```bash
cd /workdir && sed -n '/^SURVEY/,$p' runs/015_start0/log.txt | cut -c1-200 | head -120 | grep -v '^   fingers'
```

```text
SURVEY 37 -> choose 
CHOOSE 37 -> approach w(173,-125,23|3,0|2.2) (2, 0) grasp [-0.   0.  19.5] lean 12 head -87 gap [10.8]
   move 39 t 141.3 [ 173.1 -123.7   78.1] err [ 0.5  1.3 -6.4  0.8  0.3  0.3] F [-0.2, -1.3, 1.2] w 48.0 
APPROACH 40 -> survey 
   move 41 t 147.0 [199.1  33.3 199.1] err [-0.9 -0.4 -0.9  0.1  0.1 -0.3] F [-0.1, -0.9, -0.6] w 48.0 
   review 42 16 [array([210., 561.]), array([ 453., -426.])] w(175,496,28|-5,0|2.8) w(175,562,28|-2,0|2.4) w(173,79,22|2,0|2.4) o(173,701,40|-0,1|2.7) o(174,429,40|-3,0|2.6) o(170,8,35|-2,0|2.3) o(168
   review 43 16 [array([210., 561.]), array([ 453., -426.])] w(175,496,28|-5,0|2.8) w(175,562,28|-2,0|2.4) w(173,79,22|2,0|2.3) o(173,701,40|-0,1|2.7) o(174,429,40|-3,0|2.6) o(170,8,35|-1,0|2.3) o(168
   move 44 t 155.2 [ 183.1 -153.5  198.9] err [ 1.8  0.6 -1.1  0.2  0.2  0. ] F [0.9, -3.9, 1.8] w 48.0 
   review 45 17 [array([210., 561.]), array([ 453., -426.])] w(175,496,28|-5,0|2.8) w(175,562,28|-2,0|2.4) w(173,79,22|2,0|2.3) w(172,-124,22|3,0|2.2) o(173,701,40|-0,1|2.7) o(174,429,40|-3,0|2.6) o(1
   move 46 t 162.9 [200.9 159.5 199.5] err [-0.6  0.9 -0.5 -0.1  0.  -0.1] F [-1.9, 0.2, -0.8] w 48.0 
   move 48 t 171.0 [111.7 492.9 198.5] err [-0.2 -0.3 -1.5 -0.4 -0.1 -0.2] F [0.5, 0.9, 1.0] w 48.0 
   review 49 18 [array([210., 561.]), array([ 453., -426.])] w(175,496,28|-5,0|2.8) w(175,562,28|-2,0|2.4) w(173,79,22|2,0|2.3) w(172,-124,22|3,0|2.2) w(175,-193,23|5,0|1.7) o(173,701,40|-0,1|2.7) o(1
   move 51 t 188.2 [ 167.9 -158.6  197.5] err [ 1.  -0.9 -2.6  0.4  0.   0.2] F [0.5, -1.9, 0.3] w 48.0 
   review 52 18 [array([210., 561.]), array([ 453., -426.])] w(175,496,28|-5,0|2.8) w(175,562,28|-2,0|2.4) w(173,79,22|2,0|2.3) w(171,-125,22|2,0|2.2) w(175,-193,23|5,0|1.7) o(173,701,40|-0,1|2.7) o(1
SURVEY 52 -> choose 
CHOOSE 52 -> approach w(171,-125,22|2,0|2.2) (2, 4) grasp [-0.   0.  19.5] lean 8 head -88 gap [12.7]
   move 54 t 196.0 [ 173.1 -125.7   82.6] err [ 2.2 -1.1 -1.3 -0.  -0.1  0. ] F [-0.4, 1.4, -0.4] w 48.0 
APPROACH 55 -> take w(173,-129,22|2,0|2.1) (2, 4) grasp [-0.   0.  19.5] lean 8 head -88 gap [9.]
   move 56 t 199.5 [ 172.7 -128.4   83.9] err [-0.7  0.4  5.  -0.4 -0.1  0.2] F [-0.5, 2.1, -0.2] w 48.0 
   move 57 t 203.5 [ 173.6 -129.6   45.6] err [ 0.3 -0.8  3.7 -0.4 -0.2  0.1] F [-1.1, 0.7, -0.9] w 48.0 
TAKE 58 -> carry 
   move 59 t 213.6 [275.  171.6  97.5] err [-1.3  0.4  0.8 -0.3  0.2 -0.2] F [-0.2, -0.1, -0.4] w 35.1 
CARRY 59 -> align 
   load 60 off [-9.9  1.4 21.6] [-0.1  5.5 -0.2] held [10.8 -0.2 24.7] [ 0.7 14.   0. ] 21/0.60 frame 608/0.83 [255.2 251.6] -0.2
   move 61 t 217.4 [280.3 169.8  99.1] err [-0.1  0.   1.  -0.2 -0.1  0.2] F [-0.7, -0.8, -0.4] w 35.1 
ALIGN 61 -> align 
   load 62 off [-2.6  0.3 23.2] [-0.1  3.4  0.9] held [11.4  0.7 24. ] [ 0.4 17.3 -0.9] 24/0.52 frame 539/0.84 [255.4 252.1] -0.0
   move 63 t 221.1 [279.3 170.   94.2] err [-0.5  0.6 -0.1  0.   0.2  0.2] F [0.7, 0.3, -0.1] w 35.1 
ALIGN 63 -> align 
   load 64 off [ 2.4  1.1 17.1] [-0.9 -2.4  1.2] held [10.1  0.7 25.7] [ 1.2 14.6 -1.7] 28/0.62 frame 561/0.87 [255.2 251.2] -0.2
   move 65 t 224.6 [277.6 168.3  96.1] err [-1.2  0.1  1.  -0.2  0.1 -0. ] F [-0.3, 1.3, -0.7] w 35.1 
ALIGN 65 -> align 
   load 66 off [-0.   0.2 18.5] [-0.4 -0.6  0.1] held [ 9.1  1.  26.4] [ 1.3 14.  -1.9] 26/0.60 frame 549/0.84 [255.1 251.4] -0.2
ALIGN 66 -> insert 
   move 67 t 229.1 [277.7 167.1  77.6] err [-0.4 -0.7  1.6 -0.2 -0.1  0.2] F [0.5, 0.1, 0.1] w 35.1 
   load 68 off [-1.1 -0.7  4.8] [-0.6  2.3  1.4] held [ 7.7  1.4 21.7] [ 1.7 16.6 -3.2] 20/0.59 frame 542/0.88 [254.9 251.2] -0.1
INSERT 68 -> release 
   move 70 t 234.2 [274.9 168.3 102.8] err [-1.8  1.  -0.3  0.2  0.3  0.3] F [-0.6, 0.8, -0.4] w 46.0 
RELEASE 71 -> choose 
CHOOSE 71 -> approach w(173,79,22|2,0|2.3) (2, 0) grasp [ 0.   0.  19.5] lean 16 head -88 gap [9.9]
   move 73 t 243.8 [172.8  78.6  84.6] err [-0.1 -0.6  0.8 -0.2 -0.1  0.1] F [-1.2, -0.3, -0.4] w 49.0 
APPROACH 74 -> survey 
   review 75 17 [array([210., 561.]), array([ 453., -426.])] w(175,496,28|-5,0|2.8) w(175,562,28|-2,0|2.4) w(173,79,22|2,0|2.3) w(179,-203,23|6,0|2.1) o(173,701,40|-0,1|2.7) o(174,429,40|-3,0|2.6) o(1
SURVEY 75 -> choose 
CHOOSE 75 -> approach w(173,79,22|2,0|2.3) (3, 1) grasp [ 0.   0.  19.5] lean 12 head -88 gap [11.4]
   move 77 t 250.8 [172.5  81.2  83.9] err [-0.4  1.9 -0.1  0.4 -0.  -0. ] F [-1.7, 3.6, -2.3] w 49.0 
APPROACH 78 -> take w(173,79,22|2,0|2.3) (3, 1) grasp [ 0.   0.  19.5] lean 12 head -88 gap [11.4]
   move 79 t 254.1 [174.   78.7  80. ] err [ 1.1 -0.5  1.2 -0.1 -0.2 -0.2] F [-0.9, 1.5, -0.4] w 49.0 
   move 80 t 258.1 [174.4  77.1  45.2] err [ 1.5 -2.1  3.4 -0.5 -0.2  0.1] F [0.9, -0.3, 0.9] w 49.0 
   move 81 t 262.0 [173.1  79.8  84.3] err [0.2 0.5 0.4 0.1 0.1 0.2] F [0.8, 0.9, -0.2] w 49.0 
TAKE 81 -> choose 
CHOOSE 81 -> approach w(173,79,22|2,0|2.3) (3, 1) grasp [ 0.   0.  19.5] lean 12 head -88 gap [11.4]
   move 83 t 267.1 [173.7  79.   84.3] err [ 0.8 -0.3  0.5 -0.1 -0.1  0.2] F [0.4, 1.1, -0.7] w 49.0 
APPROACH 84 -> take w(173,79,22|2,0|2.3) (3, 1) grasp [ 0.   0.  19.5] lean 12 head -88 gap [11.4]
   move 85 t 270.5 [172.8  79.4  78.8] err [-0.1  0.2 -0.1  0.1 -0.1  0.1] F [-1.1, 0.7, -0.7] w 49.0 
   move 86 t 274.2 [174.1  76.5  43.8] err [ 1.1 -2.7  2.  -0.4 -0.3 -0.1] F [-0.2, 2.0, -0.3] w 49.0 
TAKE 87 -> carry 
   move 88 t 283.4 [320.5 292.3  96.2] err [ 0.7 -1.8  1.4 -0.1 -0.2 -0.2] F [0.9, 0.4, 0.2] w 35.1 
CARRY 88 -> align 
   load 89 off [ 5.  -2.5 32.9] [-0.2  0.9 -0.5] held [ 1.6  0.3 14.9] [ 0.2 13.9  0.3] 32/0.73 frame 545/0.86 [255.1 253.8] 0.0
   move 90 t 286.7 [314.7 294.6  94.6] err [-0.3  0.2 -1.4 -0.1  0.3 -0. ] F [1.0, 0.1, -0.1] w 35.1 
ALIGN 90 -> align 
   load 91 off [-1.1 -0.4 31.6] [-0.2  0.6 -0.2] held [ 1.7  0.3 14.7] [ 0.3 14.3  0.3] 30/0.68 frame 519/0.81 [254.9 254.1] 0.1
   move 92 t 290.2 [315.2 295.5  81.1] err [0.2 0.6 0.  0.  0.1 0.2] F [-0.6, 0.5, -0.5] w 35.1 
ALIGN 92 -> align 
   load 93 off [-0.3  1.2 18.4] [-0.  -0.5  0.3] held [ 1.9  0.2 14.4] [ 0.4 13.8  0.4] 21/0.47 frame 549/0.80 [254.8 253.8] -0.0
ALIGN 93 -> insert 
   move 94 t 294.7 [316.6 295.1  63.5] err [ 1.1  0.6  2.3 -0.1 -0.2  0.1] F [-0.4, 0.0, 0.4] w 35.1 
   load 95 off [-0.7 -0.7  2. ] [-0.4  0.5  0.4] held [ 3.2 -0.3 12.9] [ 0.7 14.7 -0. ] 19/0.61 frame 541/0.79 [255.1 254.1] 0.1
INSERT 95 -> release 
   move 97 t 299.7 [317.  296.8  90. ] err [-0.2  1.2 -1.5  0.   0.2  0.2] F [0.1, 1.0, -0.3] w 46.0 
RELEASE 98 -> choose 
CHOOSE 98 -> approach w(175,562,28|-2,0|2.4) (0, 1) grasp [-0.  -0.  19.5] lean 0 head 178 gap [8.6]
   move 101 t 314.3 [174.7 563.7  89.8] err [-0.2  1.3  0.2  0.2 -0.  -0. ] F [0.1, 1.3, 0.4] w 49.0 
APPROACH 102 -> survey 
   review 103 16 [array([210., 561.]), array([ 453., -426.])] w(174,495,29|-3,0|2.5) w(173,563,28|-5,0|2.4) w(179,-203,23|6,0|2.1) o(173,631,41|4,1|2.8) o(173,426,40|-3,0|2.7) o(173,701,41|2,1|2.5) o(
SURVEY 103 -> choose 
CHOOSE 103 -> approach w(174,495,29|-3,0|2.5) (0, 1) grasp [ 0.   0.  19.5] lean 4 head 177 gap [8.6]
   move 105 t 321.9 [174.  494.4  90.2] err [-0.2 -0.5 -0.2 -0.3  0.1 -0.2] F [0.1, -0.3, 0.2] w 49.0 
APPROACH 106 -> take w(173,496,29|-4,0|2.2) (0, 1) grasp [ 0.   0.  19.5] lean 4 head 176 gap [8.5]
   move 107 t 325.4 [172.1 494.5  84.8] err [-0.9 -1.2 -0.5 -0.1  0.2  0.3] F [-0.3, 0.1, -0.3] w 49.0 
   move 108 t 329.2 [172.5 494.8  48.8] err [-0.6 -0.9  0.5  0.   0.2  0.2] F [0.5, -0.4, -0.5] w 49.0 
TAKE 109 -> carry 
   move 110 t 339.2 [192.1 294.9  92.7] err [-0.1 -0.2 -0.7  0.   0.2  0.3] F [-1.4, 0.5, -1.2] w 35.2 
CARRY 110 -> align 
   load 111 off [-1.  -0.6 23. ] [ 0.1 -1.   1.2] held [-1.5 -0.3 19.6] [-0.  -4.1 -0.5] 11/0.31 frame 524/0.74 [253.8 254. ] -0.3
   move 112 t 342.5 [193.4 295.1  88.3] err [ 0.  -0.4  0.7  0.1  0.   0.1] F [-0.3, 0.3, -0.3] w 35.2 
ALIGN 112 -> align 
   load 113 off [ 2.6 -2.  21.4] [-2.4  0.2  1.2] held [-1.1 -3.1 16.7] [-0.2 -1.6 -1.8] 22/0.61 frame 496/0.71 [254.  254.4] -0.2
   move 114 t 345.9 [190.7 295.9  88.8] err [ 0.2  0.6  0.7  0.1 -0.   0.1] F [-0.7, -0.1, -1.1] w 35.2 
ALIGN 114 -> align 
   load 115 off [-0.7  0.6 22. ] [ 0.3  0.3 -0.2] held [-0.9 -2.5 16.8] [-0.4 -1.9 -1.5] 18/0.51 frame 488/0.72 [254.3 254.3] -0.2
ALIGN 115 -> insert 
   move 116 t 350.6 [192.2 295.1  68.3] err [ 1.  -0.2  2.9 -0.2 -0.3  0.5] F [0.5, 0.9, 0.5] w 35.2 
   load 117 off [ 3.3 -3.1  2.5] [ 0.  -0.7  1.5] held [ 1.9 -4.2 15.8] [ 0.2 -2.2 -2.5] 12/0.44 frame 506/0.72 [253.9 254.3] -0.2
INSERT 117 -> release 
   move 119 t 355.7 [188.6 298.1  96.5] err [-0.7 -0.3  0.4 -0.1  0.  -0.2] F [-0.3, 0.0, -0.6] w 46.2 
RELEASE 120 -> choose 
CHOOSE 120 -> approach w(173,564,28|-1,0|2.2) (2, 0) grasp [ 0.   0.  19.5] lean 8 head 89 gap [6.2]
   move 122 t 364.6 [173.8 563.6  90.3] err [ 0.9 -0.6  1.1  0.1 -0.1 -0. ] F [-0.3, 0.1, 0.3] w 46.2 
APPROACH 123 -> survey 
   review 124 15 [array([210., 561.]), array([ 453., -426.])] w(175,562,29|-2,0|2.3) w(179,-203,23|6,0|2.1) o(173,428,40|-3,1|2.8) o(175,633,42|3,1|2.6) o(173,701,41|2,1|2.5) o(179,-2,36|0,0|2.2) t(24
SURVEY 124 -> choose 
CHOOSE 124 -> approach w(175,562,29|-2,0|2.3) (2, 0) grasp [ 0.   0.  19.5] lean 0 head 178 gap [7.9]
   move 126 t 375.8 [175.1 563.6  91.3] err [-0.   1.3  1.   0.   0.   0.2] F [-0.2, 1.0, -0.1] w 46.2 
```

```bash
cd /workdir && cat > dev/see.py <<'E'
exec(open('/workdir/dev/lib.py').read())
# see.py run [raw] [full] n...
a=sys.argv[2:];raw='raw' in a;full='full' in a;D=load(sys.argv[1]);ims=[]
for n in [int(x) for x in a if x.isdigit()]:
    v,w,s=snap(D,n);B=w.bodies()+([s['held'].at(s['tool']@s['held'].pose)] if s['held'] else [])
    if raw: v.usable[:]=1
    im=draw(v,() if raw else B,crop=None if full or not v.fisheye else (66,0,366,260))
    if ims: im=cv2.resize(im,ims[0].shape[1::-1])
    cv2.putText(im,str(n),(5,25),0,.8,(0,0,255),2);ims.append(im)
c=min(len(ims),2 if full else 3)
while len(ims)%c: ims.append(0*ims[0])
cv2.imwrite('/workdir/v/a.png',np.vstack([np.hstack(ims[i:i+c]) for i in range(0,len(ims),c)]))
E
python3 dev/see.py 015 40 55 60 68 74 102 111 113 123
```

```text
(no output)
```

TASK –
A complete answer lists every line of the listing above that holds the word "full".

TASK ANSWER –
# see.py run [raw] [full] n...
a=sys.argv[2:];raw='raw' in a;full='full' in a;D=load(sys.argv[1]);ims=[]
    im=draw(v,() if raw else B,crop=None if full or not v.fisheye else (66,0,366,260))
c=min(len(ims),2 if full else 3)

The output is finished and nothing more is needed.